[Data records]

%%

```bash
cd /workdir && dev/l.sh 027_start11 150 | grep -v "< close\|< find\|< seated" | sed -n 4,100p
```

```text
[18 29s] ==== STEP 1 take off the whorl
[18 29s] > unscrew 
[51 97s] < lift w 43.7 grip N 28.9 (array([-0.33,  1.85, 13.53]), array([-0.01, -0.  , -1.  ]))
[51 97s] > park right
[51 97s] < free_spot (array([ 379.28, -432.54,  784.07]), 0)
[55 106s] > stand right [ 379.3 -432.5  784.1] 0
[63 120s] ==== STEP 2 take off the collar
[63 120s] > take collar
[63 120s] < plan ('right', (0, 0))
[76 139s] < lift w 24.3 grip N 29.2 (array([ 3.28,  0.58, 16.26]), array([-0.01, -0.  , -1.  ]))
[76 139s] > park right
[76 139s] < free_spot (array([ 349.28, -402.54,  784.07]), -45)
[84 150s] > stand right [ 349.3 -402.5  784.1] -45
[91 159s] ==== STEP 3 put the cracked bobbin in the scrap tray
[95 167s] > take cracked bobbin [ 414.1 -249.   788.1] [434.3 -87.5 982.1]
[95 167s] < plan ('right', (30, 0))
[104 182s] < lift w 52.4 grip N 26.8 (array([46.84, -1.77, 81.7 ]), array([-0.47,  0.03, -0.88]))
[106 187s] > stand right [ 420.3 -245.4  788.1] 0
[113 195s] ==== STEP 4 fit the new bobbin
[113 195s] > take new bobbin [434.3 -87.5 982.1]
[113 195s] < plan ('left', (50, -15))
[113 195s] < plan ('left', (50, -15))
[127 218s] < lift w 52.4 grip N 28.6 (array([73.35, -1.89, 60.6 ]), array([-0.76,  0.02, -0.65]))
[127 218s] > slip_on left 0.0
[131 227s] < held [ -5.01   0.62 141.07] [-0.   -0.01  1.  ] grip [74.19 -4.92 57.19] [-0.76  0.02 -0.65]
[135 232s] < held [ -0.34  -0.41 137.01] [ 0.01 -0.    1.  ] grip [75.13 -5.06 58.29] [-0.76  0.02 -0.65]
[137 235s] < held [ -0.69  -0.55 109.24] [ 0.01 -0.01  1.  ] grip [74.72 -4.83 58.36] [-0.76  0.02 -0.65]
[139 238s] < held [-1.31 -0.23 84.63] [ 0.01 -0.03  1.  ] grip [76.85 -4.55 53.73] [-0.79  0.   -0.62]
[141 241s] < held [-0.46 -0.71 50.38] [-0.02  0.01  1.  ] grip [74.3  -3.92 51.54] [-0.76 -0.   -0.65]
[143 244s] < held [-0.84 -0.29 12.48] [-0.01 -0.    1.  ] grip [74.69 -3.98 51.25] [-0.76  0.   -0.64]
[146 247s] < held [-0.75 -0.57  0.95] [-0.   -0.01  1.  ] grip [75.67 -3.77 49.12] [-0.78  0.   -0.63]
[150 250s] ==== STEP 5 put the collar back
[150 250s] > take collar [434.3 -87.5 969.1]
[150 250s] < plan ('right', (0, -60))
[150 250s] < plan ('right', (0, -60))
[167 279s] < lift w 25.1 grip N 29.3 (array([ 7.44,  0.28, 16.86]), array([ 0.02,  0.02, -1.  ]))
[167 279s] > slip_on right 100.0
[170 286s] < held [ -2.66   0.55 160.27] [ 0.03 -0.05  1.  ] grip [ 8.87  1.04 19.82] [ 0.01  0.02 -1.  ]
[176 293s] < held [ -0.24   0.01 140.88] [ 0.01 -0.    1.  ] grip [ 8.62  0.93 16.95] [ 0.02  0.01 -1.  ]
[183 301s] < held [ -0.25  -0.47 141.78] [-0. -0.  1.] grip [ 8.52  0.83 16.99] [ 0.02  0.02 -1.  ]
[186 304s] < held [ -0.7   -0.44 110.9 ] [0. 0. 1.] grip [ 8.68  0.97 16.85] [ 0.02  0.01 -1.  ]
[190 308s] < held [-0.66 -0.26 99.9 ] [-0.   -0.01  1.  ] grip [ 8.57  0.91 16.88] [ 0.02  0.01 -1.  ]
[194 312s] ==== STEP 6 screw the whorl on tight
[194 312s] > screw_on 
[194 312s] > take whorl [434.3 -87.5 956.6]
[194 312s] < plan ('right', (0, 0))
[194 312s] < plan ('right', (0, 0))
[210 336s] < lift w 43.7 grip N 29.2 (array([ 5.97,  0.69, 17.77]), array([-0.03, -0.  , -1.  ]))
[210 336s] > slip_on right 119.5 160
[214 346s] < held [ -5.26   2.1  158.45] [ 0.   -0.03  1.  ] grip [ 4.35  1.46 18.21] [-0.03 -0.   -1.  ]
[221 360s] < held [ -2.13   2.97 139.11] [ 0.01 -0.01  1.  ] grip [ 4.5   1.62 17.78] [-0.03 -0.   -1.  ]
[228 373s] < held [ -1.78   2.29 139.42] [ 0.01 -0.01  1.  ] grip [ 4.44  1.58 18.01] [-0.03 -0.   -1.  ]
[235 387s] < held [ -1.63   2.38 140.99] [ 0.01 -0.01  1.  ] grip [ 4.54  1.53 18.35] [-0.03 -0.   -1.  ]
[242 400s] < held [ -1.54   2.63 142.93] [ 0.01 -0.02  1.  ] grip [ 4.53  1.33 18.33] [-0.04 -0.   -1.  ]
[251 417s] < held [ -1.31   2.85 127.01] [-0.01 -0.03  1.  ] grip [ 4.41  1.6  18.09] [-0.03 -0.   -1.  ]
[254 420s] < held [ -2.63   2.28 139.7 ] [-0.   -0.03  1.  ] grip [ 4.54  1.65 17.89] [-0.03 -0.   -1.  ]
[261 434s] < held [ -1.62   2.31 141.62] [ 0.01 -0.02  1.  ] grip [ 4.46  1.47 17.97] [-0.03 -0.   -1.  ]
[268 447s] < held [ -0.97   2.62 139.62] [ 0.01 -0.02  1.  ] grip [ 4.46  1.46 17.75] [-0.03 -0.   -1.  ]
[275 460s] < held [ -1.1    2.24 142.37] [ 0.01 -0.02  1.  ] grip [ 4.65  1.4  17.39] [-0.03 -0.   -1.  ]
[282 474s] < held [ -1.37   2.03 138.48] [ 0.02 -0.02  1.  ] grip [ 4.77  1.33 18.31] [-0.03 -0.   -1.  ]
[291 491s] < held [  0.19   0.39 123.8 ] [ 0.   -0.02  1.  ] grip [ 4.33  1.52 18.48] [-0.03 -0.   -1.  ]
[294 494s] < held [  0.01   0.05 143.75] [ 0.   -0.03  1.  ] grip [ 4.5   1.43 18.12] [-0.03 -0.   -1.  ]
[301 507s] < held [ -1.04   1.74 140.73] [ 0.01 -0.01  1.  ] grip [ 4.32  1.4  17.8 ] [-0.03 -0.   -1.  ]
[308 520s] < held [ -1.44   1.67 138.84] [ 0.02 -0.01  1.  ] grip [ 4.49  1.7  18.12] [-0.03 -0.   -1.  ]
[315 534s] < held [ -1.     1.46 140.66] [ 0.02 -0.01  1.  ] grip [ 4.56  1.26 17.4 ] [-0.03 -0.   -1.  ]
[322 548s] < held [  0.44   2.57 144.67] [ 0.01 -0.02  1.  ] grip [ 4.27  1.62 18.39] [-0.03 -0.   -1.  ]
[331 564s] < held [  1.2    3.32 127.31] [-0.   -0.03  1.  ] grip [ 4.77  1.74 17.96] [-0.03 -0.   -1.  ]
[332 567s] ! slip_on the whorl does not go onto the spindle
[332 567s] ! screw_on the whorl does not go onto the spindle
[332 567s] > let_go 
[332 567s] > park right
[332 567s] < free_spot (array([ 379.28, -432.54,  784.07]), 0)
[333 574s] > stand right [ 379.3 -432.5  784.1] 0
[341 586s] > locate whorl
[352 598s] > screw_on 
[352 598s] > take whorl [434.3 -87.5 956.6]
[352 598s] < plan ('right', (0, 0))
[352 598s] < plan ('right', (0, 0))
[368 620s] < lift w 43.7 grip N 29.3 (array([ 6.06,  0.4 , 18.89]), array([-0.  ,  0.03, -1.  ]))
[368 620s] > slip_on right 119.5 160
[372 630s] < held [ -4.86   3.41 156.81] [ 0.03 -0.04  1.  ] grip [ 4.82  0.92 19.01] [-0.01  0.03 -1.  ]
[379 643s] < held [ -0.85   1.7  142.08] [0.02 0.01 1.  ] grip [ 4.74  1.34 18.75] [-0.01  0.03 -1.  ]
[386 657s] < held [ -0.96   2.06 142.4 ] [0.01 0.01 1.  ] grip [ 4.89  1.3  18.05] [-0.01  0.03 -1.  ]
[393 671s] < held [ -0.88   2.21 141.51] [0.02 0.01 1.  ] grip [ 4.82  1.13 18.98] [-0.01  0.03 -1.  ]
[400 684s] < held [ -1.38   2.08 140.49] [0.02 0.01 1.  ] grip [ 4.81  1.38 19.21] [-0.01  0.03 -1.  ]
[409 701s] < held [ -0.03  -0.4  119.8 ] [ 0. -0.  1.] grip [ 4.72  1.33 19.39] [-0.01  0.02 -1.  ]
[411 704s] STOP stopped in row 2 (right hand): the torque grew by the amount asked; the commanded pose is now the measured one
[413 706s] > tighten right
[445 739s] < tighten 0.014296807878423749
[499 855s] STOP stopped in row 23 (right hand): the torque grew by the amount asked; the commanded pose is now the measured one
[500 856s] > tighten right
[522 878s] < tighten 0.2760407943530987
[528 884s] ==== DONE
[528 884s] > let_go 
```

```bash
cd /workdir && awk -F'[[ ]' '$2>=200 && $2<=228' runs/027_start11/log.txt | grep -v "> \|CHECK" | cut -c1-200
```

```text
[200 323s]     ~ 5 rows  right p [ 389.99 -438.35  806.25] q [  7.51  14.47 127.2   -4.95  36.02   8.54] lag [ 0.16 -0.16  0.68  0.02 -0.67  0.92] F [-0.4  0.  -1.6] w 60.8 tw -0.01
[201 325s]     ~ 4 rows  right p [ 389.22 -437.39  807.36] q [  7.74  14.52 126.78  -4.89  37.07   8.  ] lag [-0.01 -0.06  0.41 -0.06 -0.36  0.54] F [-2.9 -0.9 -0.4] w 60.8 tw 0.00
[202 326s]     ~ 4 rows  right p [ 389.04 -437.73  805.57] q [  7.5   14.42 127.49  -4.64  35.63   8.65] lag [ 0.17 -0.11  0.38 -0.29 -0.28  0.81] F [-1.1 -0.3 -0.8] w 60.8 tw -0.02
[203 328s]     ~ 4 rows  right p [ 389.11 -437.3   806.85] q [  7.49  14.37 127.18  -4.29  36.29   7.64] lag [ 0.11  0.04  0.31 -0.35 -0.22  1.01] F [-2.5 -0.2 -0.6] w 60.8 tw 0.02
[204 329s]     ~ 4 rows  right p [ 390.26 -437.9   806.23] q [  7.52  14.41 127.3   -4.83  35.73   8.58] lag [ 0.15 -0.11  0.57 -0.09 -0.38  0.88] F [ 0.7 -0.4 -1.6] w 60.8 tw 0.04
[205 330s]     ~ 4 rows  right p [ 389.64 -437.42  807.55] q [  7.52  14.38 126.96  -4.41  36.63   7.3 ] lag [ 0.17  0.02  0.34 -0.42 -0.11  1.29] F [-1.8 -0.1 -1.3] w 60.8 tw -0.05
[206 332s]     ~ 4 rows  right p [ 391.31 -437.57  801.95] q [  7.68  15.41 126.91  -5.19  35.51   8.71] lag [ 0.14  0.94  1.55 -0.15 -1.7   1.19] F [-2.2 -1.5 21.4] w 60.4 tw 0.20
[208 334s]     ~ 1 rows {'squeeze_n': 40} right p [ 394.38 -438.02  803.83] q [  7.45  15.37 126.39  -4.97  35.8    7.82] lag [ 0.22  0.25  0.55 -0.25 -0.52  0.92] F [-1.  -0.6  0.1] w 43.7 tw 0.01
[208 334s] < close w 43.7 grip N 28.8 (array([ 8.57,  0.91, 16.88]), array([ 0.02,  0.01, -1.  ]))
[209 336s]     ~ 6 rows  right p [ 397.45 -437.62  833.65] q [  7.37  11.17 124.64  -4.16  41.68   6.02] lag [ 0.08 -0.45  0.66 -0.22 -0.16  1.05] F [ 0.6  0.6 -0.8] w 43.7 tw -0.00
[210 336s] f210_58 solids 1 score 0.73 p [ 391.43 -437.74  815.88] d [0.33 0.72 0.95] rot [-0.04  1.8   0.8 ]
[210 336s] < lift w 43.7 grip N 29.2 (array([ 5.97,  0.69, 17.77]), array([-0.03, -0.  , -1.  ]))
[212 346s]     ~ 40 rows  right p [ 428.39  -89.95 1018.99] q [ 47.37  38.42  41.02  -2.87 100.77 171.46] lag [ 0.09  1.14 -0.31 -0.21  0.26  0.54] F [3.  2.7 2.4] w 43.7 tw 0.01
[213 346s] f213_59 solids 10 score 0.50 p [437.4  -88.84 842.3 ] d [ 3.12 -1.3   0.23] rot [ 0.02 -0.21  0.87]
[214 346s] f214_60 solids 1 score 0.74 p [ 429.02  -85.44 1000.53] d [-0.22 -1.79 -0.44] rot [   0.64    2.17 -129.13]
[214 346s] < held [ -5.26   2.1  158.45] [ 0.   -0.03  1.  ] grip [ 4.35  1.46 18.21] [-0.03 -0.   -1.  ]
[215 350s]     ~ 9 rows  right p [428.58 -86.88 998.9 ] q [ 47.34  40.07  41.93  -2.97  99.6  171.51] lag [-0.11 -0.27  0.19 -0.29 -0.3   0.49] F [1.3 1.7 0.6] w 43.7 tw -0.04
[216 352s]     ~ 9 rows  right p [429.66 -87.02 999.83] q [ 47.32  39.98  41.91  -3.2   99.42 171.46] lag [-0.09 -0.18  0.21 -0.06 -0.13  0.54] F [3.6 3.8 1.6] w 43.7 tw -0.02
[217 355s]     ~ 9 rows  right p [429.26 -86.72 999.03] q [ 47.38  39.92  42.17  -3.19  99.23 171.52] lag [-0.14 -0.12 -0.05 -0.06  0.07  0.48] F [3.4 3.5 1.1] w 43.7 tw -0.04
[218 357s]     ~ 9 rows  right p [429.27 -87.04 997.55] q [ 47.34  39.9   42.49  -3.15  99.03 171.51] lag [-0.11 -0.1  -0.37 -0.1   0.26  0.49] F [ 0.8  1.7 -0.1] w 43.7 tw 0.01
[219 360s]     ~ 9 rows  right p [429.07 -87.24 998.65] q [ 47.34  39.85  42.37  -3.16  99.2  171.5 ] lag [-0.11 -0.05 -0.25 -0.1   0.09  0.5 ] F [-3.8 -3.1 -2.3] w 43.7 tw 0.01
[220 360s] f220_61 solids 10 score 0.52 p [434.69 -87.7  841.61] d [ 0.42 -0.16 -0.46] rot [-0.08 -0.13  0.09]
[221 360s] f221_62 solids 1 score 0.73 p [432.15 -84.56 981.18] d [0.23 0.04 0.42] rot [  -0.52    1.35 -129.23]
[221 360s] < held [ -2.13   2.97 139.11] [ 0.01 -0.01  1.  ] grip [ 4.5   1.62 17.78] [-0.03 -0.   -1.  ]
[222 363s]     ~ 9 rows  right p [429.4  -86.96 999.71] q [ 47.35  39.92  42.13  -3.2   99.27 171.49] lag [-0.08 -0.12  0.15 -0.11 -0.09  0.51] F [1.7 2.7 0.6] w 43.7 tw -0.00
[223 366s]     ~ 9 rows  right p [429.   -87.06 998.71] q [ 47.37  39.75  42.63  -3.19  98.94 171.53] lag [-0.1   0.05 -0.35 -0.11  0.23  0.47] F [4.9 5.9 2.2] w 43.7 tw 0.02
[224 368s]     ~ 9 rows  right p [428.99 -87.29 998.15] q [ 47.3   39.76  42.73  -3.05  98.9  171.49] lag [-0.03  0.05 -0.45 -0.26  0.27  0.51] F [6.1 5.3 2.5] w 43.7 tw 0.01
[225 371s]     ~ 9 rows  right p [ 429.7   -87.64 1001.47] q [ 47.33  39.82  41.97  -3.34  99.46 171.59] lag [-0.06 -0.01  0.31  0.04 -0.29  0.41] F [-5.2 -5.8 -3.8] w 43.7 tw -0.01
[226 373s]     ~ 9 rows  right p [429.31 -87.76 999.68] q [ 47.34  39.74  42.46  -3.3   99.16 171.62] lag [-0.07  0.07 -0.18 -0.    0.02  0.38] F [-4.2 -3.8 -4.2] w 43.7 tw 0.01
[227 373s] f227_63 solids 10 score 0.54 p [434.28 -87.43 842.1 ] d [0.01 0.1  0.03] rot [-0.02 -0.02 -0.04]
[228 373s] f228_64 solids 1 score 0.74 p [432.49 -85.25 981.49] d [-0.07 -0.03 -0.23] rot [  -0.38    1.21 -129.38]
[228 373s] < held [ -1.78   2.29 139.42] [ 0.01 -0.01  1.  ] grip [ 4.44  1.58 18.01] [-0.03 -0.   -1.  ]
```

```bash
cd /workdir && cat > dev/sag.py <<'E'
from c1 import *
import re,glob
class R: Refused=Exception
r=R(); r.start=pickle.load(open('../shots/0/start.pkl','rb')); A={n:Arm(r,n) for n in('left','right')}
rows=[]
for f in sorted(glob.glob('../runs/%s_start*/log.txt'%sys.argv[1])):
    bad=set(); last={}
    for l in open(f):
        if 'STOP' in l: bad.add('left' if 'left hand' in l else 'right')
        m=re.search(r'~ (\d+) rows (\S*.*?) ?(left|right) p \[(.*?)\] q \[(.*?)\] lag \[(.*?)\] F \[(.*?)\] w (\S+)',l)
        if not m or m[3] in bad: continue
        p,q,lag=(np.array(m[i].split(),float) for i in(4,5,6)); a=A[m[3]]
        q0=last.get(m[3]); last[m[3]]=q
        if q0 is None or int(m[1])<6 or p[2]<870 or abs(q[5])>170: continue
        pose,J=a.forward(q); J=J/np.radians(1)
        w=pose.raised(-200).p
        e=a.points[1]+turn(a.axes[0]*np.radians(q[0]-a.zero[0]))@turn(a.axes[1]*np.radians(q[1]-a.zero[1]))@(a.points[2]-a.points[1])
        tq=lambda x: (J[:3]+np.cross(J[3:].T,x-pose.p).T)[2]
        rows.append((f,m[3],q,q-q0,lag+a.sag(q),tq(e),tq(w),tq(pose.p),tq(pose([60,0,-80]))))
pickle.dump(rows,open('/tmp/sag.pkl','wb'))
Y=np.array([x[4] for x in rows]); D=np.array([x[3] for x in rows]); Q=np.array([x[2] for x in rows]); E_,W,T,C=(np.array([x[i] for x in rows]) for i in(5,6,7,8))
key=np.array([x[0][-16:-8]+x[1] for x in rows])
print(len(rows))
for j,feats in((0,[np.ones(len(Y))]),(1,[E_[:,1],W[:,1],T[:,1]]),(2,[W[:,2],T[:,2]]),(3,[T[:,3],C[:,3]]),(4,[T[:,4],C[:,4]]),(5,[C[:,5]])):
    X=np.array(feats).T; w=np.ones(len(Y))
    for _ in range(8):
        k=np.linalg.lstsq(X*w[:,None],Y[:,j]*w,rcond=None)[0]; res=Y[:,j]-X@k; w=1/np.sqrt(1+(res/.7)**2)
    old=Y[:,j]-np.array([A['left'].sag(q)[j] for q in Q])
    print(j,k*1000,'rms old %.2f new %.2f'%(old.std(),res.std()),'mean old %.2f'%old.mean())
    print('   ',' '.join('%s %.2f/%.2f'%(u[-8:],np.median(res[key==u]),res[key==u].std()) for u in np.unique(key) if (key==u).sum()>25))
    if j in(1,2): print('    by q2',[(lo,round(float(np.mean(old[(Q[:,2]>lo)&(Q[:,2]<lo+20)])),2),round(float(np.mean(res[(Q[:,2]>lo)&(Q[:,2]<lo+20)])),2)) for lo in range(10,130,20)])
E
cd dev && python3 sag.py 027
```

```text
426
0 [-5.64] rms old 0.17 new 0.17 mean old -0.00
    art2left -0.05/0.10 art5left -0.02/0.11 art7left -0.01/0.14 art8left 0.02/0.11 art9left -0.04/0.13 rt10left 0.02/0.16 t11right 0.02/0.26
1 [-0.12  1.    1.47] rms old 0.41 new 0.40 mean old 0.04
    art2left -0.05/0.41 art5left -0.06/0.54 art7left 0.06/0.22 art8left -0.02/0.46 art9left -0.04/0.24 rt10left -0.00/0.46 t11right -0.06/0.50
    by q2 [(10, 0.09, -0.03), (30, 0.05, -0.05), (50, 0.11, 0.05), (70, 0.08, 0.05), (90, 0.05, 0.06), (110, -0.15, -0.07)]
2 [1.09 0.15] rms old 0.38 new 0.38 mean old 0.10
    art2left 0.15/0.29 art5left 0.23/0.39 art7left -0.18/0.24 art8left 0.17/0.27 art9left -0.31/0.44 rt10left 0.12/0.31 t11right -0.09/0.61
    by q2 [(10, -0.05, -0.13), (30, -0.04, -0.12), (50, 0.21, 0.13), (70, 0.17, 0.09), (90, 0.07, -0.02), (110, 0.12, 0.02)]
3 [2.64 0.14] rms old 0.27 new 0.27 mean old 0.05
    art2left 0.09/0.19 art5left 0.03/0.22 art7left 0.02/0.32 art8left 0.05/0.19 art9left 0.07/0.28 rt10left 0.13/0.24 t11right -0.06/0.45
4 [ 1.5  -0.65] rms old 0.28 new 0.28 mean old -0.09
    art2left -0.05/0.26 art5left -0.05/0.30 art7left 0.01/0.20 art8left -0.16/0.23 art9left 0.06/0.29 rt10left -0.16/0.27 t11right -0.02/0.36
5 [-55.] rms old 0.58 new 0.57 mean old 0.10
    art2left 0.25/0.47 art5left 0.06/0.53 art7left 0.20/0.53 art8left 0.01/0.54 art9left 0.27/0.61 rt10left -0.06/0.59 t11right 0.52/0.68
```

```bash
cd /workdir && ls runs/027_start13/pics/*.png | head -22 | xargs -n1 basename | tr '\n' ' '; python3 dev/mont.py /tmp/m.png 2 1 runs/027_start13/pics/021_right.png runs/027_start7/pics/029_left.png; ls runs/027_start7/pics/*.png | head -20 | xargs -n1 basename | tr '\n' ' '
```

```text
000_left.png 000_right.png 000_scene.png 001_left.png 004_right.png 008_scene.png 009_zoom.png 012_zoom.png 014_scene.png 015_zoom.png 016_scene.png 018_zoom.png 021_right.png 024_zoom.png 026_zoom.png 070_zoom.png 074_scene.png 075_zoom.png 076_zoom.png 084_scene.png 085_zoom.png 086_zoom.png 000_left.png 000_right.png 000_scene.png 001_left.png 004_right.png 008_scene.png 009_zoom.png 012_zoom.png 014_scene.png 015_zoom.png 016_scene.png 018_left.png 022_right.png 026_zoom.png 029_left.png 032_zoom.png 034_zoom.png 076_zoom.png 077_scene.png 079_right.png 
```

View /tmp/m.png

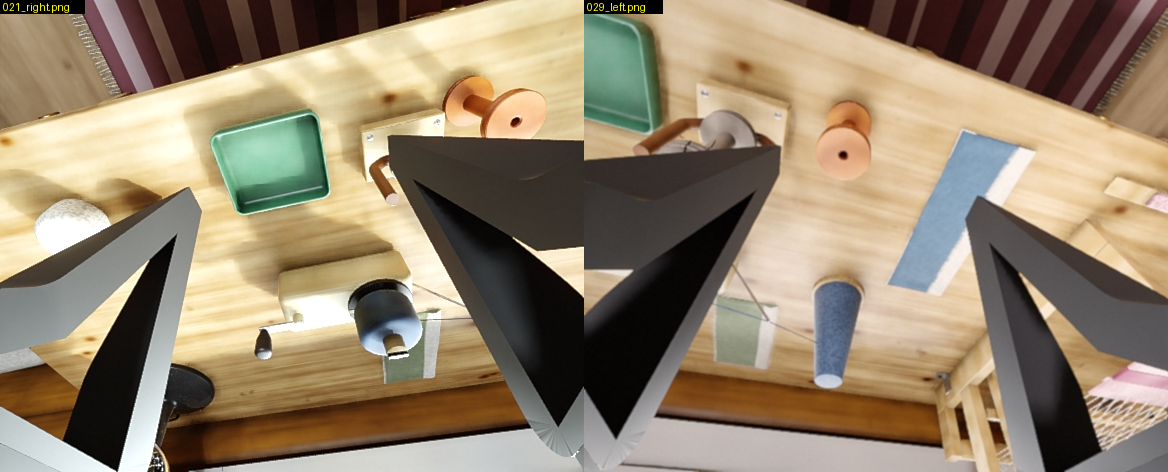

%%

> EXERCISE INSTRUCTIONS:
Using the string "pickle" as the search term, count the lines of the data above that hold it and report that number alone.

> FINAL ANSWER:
2